Why Did Winston Churchill lose the 1945 election?Roundup
tags: Winston Churchill
Winston Churchill is remembered as a highly successful politician, but his record at the ballot box was far more chequered than many might think. Churchill, in fact, failed to win a seat in five of the 21 contests which he fought, and as party leader he never led his party to win a majority of votes in a general election.
Worst of all, when the votes were counted after the general election of July 1945, Churchill’s Conservative Party took a crushing defeat at the hands of Clement Attlee’s Labour Party.
Opinion polls were available, and had consistently been showing a solid lead for the Labour Party – but still, it seems bizarre that Churchill managed to lose the 1945 election immediately after leading the allies to victory in World War II.
Dropping the ball
Among the excuses the Conservatives offered after their defeat was that the Army Bureau of Current Affairs had indoctrinated service personnel to vote Labour. This excuse was at least plausible in principle, but it was pretty flimsy stuff.
There were some more obvious reasons for Churchill’s humiliation. Ultimately, the Conservatives had simply lost the electoral “ground war”.
In contrast to the other parties, the Conservatives had stuck rigidly to the spirit and the letter of the wartime electoral truce, only holding one party conference during the war and putting little effort into policy development and constituency organisation.
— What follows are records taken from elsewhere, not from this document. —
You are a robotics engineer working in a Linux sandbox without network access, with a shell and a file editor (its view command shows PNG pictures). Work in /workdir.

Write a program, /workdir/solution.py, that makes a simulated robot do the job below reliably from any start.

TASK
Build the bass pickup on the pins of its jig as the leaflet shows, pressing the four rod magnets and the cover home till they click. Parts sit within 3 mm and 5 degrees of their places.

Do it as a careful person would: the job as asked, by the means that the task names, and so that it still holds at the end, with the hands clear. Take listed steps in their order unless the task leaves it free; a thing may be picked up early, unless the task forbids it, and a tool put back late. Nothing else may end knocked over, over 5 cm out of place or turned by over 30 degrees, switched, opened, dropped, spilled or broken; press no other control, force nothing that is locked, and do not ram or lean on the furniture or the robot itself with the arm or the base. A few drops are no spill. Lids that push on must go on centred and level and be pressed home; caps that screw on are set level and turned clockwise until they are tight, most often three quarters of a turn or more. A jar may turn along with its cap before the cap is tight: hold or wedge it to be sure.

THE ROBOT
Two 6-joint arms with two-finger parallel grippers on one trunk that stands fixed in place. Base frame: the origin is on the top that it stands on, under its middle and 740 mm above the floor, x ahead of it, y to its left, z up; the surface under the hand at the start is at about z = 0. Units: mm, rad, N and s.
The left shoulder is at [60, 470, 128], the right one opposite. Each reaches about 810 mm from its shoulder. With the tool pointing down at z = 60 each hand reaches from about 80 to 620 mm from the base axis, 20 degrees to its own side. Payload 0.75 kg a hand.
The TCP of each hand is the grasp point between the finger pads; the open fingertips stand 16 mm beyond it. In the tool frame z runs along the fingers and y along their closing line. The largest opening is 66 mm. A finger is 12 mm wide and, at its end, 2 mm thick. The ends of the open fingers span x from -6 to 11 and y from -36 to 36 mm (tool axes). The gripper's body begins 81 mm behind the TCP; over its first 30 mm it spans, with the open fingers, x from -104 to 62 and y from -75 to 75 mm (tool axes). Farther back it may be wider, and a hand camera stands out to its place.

The result was that the party machine was in a terrible state, with a greatly depleted band of agents and volunteers.
The party was also still carrying the blame for the appeasement of Hitler in the 1930s, for which it had been excoriated by the 1940 book Guilty Men.
Public memory was also against the Tories for another reason: the travails of David Lloyd George, who died in 1945. While still credited as the man who won World War I, Lloyd George’s record as prime minister after the war was dismal, marked by broken promises, unemployment, industrial unrest and threats to start another war. His dire tenure created a popular consensus was that good war leaders do not necessarily make good peacetime leaders.
Meanwhile, British society had changed during the war. Voters had become less class-bound; the evacuation of urban children to rural areas, service of all classes in the armed forces, and civilians sharing bomb shelters with strangers, had facilitated social mixing on an entirely new scale.
That in turn helped create a whole new political atmosphere. After World War I, many people had wanted a return to life as it had been – but after World War II, most people wanted a complete break with the past. In that climate, Labour’s forward-looking election slogan, “Let us face the future”, was far more appealing the Conservatives’ plea to let Churchill “Finish the job”.
Forward, not backward
Ultimately, Churchill bore much personal responsibility for the failure of the Conservatives’ election campaign. He badly mishandled a party election radio broadcast in which he claimed that the Labour Party would have to employ a form of “Gestapo” to implement its policies.
This was a major miscalculation of public opinion. Labour leader Clement Attlee, a moderate and unassuming man, had been responsible for much of Britain’s domestic policy during the war – exactly the area on which most people wanted the post-war government to focus – and Labour ministers had proved themselves capable in key domestic roles.
And although all the parties supported the proposals of the Beveridge Report, the Labour Party was more enthusiastic about its implementation than the Conservatives were.
After his 1945 defeat, Churchill remained party leader and led the Conservatives into the following general election in February 1950. He lost again, but was given one more opportunity in 1951, when he finally took a majority of seats – though the Conservatives still won fewer votes than Labour.
Hindsight has been very kind to Churchill, for obvious reasons. But the voters of the 1940s and 1950s clearly took a far more circumspect view.